What harm could a litigant claim has been done by warning against use of ammunition not intended for a converted WW2 era rifle?
It may upset some carefully constructed fantasies, but thats about it.
Both the British
NRA and the Australian
NRA agree with me. My thoughts on the subject were extremely unpopular, but the truth often is unpopular.
BTW
I've continued to find incidents of injury and the occasional fatality from blown out Enfield actions, these have become uncommon in recent decades because people took such safety warnings to heart, and responsible ammunition manufacturers voluntarily re called .303 ammunition in the 1960's not because of any defect that would have affected its use in a rifle in good condition, but because Enfield bores damaged by Cordite erosion required much sturdier bullet jackets than rifles not subjected to high levels of thermal erosion coupled with corrosive primers.
The oversized bores so common to wartime production enfields greatly increased those problems.
Contary to popular belief some Enfield blow outs involved breaking away of parts of the rear receiver wall.
Also on the NRA site on the Enfield drill rifles its stated that no accidents involving trying to fire blanks or live rounds in the drill rifles are known.

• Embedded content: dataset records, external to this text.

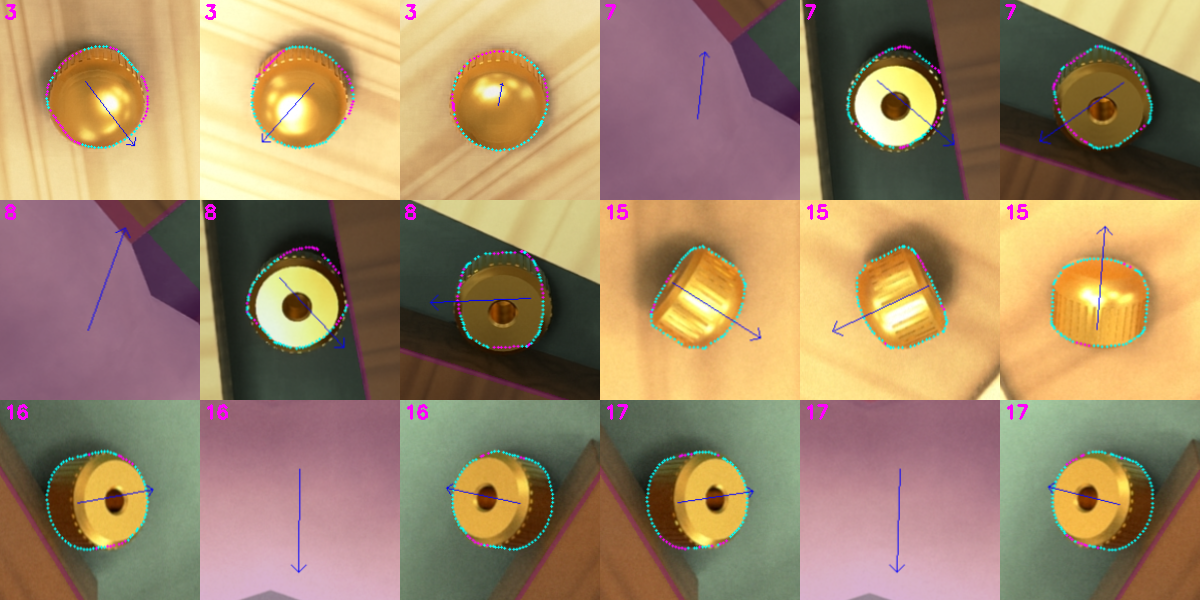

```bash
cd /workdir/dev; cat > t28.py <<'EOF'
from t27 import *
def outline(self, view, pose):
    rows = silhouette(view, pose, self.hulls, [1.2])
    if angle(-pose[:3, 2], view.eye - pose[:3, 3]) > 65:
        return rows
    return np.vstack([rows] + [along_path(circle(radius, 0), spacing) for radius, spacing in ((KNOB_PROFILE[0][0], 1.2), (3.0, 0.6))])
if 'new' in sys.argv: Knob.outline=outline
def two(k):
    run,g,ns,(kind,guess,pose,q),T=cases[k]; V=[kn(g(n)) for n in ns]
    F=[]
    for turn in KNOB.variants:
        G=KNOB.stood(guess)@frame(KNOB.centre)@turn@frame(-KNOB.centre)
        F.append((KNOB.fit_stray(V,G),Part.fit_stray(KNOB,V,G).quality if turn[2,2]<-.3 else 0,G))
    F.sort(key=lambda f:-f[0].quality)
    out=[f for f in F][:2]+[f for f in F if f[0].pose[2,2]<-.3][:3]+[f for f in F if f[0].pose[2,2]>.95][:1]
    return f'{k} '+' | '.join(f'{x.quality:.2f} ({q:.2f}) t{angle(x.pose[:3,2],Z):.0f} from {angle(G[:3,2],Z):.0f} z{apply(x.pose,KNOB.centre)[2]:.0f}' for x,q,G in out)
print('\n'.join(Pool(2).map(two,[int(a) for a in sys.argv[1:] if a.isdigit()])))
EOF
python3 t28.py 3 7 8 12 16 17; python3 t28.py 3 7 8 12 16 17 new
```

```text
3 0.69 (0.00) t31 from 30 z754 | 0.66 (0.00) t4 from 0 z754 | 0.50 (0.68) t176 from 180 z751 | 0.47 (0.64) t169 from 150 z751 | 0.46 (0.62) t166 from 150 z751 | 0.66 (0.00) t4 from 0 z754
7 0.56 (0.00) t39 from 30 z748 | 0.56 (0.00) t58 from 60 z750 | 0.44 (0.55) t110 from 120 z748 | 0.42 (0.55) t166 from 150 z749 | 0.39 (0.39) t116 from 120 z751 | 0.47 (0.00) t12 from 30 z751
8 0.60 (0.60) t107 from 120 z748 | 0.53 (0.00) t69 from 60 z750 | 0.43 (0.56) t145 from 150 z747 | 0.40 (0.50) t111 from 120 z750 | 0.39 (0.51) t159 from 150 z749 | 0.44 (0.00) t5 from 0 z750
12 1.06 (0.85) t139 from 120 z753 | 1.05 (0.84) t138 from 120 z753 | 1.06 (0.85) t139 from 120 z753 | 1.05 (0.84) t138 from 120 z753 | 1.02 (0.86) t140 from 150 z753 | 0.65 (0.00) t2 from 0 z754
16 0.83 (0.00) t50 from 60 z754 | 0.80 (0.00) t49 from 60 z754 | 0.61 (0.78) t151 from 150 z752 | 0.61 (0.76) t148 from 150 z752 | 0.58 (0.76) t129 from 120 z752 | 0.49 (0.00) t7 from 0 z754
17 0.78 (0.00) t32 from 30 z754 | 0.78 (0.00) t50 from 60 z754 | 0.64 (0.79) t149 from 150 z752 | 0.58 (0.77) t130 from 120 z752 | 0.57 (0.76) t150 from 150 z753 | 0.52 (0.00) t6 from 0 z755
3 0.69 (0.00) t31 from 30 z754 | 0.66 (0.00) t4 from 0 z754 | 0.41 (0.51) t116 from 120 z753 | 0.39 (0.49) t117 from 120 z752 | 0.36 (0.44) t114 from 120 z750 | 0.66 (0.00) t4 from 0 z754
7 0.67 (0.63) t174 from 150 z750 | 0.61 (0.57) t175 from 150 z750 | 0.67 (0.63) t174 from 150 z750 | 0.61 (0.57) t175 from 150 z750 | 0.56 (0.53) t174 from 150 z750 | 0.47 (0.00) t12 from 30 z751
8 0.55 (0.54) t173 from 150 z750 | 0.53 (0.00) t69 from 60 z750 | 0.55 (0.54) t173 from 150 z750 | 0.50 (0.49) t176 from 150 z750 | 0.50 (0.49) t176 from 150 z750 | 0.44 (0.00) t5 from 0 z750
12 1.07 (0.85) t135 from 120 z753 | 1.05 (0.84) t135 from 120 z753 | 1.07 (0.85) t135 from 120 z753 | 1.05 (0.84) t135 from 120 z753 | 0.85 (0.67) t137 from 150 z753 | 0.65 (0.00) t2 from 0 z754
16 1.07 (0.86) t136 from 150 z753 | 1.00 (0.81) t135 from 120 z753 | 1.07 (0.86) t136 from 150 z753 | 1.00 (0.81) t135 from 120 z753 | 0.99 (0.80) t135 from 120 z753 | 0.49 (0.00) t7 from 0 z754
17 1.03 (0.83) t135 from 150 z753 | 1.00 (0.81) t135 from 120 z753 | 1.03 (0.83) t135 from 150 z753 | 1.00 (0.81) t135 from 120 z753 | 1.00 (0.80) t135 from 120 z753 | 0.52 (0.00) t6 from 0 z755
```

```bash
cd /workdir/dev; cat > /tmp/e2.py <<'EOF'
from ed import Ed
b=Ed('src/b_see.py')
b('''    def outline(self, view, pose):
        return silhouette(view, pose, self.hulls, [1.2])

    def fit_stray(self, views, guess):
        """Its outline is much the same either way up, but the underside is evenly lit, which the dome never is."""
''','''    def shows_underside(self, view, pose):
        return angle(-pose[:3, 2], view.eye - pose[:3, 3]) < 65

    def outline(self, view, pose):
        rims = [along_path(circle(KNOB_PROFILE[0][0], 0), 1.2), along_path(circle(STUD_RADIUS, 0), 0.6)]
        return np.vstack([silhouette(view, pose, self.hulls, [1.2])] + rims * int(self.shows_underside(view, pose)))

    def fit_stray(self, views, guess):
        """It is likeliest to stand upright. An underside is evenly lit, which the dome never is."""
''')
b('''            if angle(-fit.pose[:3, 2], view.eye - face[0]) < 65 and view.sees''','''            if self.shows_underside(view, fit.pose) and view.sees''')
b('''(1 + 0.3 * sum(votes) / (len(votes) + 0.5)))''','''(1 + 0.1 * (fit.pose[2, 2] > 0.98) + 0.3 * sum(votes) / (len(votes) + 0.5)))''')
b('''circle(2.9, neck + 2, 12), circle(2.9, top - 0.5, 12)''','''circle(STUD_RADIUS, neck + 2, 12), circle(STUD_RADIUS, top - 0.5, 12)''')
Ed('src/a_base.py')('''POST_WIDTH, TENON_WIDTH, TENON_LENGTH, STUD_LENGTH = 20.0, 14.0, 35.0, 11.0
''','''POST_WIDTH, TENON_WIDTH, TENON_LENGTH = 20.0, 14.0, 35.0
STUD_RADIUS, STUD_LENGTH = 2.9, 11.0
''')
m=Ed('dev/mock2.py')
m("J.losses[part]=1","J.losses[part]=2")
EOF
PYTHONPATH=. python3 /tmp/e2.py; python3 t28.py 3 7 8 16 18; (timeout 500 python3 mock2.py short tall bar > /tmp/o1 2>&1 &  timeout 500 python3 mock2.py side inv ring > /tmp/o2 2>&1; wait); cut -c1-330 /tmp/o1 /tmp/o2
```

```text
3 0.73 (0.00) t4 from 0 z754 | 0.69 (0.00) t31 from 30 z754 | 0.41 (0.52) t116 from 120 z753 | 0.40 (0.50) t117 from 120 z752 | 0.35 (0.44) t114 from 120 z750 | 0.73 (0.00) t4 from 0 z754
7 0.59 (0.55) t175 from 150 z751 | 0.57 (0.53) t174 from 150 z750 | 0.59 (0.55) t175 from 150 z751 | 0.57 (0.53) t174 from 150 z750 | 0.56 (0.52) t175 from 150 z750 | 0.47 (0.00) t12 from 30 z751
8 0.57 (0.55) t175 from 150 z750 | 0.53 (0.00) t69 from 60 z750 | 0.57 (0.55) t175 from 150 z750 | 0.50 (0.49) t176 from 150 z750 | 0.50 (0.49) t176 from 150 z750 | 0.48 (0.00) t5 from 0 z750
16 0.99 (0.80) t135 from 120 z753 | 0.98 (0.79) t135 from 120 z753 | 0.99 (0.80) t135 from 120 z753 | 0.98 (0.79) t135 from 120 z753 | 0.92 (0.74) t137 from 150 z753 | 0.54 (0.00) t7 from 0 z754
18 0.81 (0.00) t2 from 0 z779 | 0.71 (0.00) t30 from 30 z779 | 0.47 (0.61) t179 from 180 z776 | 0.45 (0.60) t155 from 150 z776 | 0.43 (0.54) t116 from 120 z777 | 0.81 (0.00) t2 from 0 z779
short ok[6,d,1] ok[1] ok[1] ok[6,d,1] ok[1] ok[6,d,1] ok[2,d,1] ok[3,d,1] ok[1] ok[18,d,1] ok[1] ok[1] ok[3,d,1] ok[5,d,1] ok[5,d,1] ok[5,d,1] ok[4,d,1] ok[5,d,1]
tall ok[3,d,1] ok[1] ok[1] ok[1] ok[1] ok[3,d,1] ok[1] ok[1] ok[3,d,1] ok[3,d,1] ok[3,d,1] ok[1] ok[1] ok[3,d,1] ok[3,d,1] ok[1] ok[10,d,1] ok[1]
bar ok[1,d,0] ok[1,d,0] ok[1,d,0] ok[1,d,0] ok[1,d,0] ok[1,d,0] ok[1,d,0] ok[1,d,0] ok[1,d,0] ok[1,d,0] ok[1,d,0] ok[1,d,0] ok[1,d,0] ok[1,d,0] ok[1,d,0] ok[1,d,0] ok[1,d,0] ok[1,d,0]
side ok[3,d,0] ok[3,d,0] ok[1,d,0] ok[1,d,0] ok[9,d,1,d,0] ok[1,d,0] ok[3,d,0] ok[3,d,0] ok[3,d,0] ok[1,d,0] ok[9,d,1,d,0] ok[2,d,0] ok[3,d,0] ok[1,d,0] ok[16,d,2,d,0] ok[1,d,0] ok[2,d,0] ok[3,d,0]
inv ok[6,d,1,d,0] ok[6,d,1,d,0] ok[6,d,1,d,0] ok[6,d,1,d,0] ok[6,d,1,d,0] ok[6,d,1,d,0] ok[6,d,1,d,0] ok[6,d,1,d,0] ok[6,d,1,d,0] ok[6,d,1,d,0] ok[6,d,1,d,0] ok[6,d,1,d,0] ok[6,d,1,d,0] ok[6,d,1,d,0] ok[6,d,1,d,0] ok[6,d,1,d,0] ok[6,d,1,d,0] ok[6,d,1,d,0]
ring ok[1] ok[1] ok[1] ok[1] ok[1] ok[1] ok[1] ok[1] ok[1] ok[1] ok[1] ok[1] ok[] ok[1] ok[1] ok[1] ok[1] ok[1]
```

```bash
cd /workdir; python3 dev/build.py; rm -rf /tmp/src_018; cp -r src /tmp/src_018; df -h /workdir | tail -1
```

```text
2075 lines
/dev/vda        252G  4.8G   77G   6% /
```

http://www.rifleman.org.uk/L59A1_and_A2_DP_Rifles.htm
So I'm begining to believe that the Picatinny Arsenal Warning sent to the US NRA was right on time.
Hopefully rifles with badly eroded bores will have been broken down for parts by now, but rifles being sold off from estates and other sources these days may have never been properly inspected, especially those from stores of Third World users.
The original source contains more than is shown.